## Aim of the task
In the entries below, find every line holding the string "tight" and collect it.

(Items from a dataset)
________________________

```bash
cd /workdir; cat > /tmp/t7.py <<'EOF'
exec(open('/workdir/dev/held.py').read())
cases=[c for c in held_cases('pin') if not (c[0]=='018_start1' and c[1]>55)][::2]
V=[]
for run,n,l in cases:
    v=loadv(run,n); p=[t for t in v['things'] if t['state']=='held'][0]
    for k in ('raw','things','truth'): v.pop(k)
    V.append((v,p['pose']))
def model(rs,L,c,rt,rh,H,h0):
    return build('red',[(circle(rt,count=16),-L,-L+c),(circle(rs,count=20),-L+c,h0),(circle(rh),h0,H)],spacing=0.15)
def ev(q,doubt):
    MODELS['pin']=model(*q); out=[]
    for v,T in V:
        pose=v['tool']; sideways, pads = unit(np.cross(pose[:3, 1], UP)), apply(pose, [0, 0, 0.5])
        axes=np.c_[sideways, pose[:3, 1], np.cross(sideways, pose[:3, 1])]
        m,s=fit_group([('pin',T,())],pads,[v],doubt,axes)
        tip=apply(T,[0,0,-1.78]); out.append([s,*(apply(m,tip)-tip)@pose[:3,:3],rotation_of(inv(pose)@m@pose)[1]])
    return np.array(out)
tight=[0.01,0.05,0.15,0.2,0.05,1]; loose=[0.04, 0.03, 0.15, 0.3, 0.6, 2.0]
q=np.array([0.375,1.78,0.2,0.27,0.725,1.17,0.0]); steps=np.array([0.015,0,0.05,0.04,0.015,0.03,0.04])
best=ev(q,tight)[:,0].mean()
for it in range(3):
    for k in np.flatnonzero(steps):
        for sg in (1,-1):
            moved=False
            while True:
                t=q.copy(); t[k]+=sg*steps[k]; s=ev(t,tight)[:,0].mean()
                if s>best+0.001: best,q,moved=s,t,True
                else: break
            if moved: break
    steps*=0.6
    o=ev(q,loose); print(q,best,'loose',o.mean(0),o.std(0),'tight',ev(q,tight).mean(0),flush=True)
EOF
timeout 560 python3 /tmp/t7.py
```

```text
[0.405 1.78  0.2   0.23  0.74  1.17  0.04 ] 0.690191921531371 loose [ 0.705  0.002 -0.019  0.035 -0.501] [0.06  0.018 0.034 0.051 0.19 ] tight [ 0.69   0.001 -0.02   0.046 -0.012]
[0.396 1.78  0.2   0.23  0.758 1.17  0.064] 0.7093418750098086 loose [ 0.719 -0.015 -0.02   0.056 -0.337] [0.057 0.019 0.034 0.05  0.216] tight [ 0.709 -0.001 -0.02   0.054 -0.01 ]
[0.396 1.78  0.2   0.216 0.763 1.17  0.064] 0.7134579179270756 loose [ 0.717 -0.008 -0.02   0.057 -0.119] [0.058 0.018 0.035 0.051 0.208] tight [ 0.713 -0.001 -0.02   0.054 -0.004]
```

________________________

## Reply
tight=[0.01,0.05,0.15,0.2,0.05,1]; loose=[0.04, 0.03, 0.15, 0.3, 0.6, 2.0]
best=ev(q,tight)[:,0].mean()
                t=q.copy(); t[k]+=sg*steps[k]; s=ev(t,tight)[:,0].mean()
    o=ev(q,loose); print(q,best,'loose',o.mean(0),o.std(0),'tight',ev(q,tight).mean(0),flush=True)
[0.405 1.78  0.2   0.23  0.74  1.17  0.04 ] 0.690191921531371 loose [ 0.705  0.002 -0.019  0.035 -0.501] [0.06  0.018 0.034 0.051 0.19 ] tight [ 0.69   0.001 -0.02   0.046 -0.012]
[0.396 1.78  0.2   0.23  0.758 1.17  0.064] 0.7093418750098086 loose [ 0.719 -0.015 -0.02   0.056 -0.337] [0.057 0.019 0.034 0.05  0.216] tight [ 0.709 -0.001 -0.02   0.054 -0.01 ]
[0.396 1.78  0.2   0.216 0.763 1.17  0.064] 0.7134579179270756 loose [ 0.717 -0.008 -0.02   0.057 -0.119] [0.058 0.018 0.035 0.051 0.208] tight [ 0.713 -0.001 -0.02   0.054 -0.004]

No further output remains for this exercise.